谢如婳摊摊手:“我这不是怕你伺候不好王爷,亲自指教指教吗?怎么了,妹妹不愿领情?”
“这种事情,就不劳烦姐姐指教了!”叶如月咬牙切齿,眼中迸发着一股恼意:“王爷把妾身照顾得很舒坦,想必个中滋味,姐姐还没尝过吧?”
是在暗讽她没有被百里溟宠幸?
谢如婳不觉好笑:“这种滋味,妹妹一个人领会就够了,如果妹妹能得王爷欢心,早日诞下咱们王府的子嗣,当然更好,本妃还得感谢妹妹替本妃分忧呢,不过……”
“不过如何?”
谢如婳啧啧了声,上下扫视了她一遍,语气尽是嫌恶:“你这身段,该凸的地方不够凸,该细的地方也不够细,瞧着实在不是个好生养的,并且额骨略宽,下巴尖细,怕是个命中无子的面相呢。”
嘲笑一个女子不能生养,是何等的羞辱!
叶如月气炸了,看向谢如婳的眼神像是要将她生吞活剥了似的,可见她被这话刺激得有多羞愤。
可转脸间一咬牙,她却反身面对对床榻直直跪了下去,眼中流下两行泪水:“王爷,您听见了吗?王妃在咒您断子绝孙呢,妾身出身低微命比纸薄,被她这么轻视也无所谓,可您是天潢贵胄尊贵无双,
她怎么敢如此轻慢于您?”
明明说的是叶如月不好生养,却牵扯到百里溟断子绝孙,好个断章取义,祸水东引!
谢如婳蹙了蹙眉,百里溟该不会因为这话又要打她吧?
莫名的,屁股有些疼……
床幔翻飞,里头的人看不清表情,声音却懒懒的传来:“爱妾多虑了,既然王妃说爱妾不好生养,日后这江夏王府开枝散叶一事,就有劳王妃亲自履行岂不正好。”
此话一出,叶如月猛然就白了脸:“王爷,您怎么能这么说,王妃她,她……”
她什么还没说完整,百里溟就喝道:“还不快滚出去!成事不足败事有余的东西!”
百里溟向来阴晴不定,想来是恼了叶如月让他在谢如婳面前丢脸,叶如月一阵心惊,虽有不甘,却也只能遵命退下了。
只是向谢如婳的眼眸愈发怨恨。
她一走,这戏也没必要演下去,百里溟半敞着衣裳从床上坐起来,淡淡道:“王妃以为如何?”

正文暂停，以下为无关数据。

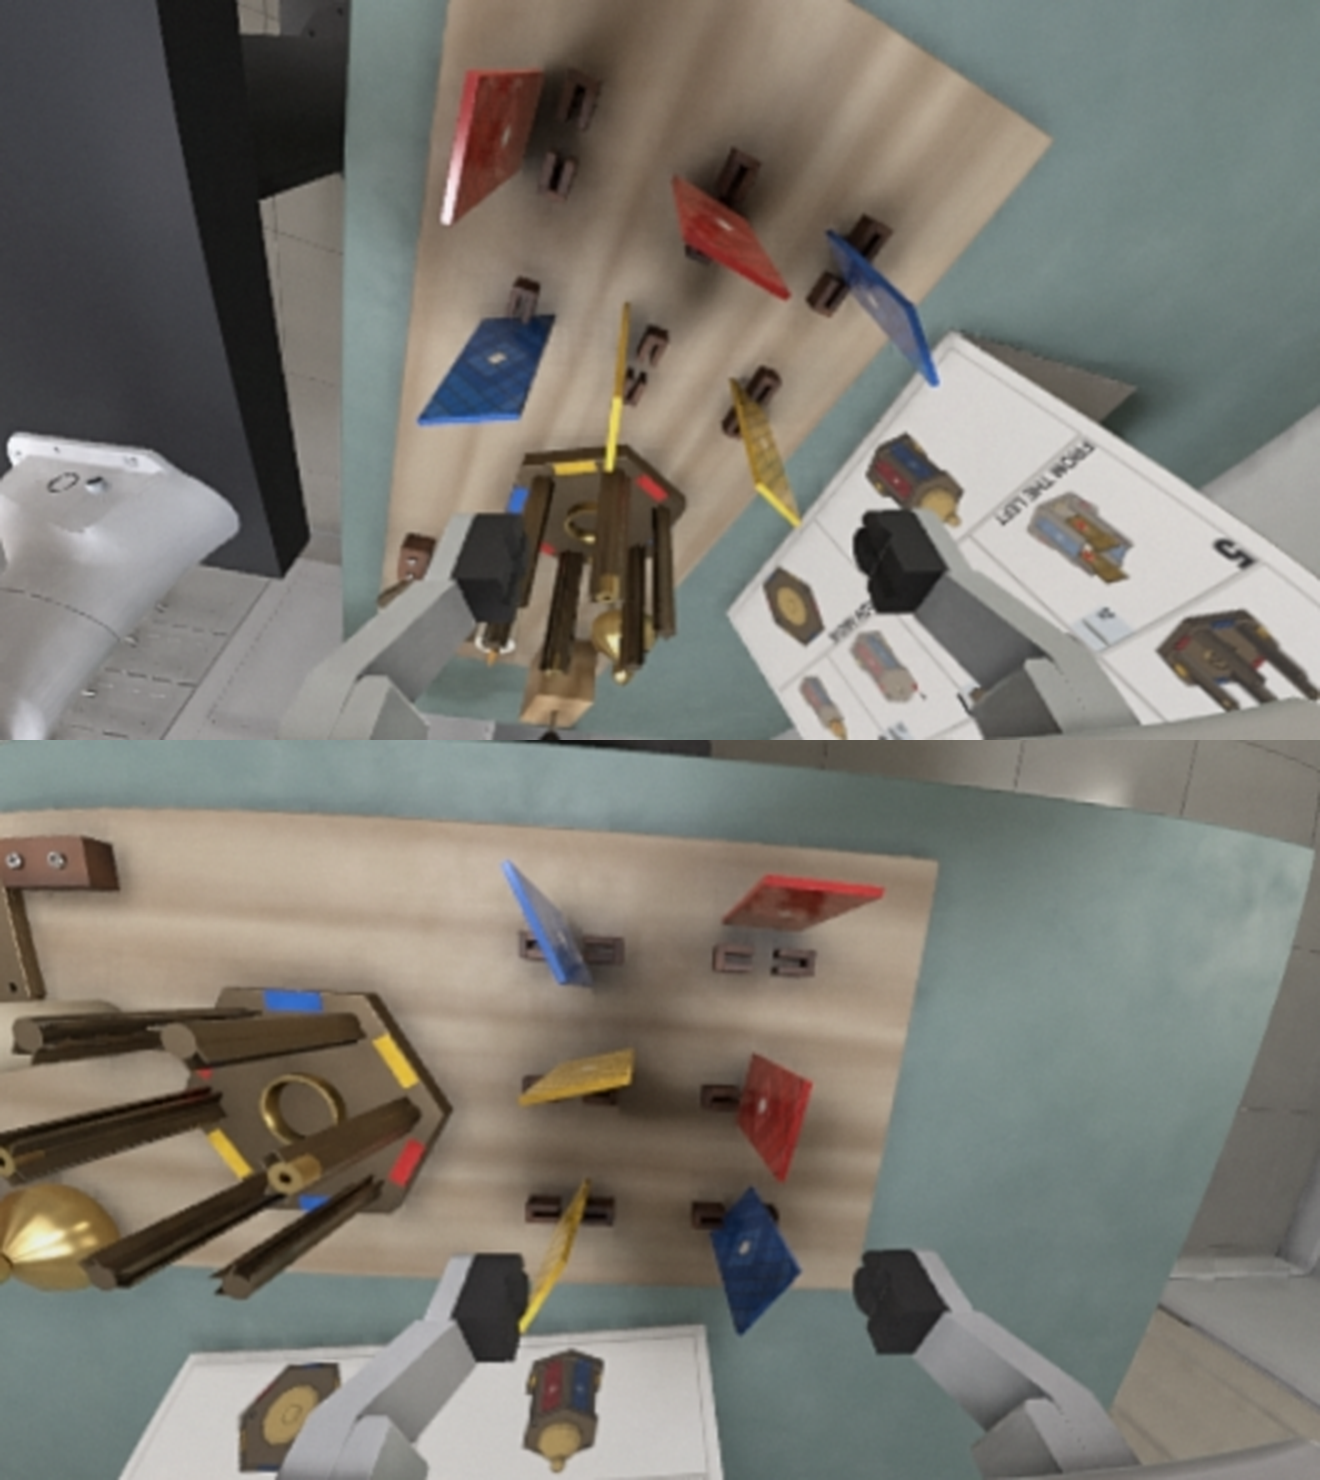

谢如婳“啊?”了声,半晌才反应过来百里溟说的是方才开枝散叶一事,想必是想看到她面红耳赤,外加娇羞怪嗔的模样吧。
可她偏不如他所愿。
“哦,这开枝散叶也不是我一人能做成的啊,王爷对着妹妹那么个
美人都能坐怀不乱,只怕是有什么隐疾呢,我总不能自个儿授粉受孕不是?”
敢说他有隐疾!
百里溟面色一僵,一把就将不知天高地厚的谢如婳扯进床幔,翻身压在她的身上,眼中起一簇危险的火光:“本王有没有隐疾,王妃试试不就知道了?”
有风从窗口吹进来,却没有凉意,只是带起纱幔轻轻舞动,梨花木的福寿雕花床四角挂着四个香囊,空气中萦绕着淡淡香气,身边的百子千孙被整齐的叠在那儿,两人相撞在一起时,耳边还传来环佩相撞的叮当声。
面前的男子衣裳半敞,露出精壮的胸膛,小麦色的肌肤看着十分健康,并不若外界传言的那般,丑陋不能入目。
隔着面具,两人眼神相撞,瞳中皆是对方的样貌。